May 8, 2015 11:35 GMT
Apr 30, 2015 10:12 GMT
After 2 Studies, Methane Puzzle Persists
One climate-science conundrum, two research teams, two independent approaches, two seemingly conflicting conclusions.
The unsolved mystery, or perhaps now, twice-solved mystery: Why did atmospheric methane levels, steadily on the rise since record-keeping began, abruptly level off and stabilize in the last three decades?
Methane, which is primarily found deep within the earth and deep within the guts of microbes, is one of the most potent greenhouse gases, second only to carbon dioxide in its impact.
The two research teams, both from the University of California at Irvine, published their findings this week in the Journal Nature. One team, led by the earth sciences researcher Murat Aydin, investigated the mystery by drilling into glaciers in Greenland and Antarctica and sampling the air bubbles trapped deep within the perennial snowpack.
The researchers examined concentrations of ethane, a hydrocarbon similar to methane that can be used as a proxy for studying the methane that is released into the atmosphere by the fossil fuel industries.
Fluxes in ethane concentrations can track changes in methane released from the use of fossil fuels. The team found that during the period when methane levels stabilized in the atmosphere, ethane levels dropped.
They suggest that this occurred as natural gas, which is primarily methane, became a valuable commodity in the 1980’s and was more actively captured for sale instead of being released as a worthless byproduct of drilling.
The second team, led by the earth sciences researcher Fuu Ming Kai, analyzed air samples collected since the 1980’s, relying on the different isotopic signatures of methane from deep within the earth and methane from deep inside microbes to parse the relative contributions of each to overall atmospheric methane levels.
Methane from deep within the earth has a higher ratio of the carbon isotope C13 to C12, another carbon isotope; methane from microbial sources has a lower ratio of C13 to C12. The team found that over time, their presence in the atmosphere shifted toward a higher C13 to C12 ratio. That would suggest that methane from fossil fuel sources was having a larger influence than methane from microbial sources.
The researchers said this might have reflected changes in agricultural practices in Asia like switching from organic to inorganic fertilizers and draining the rice paddies at midseason to save water, which created a less favorable environment for methane-releasing microbes.

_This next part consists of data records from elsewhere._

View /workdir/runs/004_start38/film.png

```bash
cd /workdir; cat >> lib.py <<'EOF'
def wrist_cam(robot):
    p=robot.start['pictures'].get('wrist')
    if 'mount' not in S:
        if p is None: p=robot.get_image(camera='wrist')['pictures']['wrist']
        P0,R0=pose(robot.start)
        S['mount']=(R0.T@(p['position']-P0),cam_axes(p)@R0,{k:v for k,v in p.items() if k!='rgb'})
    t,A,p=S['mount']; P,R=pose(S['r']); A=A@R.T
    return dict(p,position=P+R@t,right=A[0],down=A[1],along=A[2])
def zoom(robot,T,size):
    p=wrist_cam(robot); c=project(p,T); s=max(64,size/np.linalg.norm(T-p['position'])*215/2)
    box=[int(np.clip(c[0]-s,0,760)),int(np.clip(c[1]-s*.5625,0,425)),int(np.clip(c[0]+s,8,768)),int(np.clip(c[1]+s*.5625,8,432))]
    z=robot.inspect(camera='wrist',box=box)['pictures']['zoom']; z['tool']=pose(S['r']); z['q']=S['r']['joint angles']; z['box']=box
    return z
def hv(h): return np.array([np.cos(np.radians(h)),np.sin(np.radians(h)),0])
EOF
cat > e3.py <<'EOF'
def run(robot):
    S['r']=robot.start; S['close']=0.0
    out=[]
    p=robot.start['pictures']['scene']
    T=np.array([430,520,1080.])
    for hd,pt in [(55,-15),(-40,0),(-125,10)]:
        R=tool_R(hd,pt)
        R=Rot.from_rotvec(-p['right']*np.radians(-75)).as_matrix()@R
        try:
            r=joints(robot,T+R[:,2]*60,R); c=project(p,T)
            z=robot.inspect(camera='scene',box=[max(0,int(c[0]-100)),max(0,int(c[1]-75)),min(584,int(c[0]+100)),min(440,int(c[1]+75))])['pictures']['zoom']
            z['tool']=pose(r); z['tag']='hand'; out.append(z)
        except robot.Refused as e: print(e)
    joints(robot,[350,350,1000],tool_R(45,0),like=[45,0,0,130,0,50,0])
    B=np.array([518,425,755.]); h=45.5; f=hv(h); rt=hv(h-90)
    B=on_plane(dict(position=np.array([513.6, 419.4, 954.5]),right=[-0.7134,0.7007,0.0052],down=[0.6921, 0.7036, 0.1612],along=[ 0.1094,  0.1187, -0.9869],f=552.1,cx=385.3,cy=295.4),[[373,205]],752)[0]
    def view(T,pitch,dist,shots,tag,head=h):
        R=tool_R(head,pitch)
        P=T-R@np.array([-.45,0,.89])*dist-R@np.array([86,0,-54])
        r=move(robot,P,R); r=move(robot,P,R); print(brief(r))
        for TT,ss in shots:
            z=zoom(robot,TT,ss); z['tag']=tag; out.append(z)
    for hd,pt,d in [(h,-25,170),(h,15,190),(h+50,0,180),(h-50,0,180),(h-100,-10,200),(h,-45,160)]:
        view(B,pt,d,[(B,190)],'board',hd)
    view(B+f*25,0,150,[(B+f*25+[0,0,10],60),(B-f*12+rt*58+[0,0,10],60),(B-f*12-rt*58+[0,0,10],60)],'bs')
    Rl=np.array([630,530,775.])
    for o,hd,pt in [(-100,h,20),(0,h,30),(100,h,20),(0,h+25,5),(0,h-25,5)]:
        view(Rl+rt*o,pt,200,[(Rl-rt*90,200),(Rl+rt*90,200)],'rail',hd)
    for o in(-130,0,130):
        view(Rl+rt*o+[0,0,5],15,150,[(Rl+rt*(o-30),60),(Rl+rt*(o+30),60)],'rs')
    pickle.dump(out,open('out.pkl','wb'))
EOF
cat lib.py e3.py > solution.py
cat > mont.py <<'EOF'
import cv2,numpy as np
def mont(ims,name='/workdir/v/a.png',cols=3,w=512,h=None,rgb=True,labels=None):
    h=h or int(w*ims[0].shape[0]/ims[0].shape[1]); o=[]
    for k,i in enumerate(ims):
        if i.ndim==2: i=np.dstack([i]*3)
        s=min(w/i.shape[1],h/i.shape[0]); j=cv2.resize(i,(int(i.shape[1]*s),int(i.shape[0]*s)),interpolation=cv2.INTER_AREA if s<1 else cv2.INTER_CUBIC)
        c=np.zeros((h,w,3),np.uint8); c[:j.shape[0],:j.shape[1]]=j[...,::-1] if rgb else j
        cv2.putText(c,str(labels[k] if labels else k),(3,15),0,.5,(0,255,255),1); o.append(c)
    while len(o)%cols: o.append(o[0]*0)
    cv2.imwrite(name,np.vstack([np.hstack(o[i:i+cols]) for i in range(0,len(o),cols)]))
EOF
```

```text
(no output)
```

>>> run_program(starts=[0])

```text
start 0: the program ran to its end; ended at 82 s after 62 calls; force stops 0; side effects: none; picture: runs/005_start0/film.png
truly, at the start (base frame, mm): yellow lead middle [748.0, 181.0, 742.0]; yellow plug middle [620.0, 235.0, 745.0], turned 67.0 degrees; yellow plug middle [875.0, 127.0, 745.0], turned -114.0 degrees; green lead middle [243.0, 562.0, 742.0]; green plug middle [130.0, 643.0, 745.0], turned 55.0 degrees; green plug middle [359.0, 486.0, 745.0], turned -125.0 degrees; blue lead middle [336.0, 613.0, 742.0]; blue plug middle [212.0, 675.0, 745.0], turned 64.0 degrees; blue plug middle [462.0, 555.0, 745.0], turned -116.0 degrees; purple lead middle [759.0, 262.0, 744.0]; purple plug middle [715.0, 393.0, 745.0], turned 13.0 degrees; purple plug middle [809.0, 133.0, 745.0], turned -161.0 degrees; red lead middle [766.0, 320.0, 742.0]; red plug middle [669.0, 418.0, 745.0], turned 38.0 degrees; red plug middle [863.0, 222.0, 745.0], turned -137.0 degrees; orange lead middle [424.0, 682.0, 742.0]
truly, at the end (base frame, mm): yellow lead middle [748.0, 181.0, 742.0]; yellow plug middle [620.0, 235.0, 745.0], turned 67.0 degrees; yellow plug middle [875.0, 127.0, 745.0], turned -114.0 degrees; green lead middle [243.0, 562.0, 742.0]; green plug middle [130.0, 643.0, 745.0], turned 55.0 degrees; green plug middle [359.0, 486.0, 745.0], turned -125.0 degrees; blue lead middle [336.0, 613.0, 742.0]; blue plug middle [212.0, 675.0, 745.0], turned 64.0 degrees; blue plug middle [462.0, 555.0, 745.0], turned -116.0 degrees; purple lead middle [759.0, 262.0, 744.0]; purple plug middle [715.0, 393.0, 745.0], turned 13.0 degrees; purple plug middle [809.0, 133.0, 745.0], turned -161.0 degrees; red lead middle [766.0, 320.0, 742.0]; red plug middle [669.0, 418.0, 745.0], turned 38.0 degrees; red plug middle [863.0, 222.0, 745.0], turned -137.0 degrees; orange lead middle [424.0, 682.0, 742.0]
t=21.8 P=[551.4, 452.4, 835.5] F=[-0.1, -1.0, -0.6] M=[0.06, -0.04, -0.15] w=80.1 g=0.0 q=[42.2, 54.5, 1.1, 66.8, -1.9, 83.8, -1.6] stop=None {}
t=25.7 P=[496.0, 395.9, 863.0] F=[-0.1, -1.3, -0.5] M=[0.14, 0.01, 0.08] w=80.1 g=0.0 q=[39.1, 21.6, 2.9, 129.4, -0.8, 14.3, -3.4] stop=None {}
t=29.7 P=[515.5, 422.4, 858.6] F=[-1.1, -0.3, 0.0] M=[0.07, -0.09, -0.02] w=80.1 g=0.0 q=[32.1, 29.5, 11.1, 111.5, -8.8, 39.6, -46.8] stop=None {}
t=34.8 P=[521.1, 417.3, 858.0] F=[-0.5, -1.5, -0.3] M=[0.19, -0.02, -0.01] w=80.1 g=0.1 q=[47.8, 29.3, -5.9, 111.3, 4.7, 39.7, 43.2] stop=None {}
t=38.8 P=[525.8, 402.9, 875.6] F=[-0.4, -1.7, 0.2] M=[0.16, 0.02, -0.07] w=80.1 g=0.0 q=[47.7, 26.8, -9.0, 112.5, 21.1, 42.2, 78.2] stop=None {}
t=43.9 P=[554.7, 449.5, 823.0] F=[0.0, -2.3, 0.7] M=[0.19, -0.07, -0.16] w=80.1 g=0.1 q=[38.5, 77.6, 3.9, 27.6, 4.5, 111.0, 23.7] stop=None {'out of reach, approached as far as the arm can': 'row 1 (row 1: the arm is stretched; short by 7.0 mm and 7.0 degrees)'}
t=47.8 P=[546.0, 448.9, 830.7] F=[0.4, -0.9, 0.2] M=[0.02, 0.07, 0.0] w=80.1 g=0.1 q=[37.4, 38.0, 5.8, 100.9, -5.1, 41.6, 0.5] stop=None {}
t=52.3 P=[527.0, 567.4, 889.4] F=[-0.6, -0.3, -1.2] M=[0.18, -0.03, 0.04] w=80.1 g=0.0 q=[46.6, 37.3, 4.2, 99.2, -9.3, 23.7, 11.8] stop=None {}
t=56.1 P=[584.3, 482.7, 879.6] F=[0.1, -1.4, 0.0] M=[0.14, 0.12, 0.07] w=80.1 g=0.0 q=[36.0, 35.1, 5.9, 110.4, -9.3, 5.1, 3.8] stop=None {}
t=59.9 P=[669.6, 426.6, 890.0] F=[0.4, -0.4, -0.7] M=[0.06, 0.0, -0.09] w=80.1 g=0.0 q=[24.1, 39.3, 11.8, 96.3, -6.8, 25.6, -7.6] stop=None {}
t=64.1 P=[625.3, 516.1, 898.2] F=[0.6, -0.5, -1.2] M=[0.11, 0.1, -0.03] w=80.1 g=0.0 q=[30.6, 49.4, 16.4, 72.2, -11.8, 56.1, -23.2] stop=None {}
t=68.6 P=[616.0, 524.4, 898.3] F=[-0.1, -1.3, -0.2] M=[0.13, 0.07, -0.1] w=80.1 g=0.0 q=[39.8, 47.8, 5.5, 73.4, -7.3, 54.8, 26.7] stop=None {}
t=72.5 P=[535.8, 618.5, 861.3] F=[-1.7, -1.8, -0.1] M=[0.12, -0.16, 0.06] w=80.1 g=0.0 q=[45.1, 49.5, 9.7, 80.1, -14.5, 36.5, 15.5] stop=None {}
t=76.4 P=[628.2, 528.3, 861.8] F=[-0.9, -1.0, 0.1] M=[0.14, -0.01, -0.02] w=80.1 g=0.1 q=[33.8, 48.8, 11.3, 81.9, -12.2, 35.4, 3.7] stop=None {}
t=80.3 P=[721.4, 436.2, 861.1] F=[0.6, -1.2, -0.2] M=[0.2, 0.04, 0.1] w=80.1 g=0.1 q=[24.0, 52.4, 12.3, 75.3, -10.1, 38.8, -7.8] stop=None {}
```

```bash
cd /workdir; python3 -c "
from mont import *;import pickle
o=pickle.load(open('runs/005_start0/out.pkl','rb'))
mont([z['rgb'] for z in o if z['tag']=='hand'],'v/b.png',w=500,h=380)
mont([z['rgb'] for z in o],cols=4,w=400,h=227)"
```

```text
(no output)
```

While the conclusions of the two studies seem to be in opposition, it is possible that both are at least partly right and that other factors have an even larger influence on the methane budget in the earth’s atmosphere. Both teams of researchers point out that neither of them took a deep look at methane sinks, for example, some of which are negative feedback loops, growing stronger in effect as methane levels increase.
Both sides also acknowledge that neither theory explains why since around 2006, methane levels have again been on the rise. The recent trend makes it more urgent than ever to understand the human influence on methane concentrations in the atmosphere, scientists say, so that it can be controlled to combat global warming.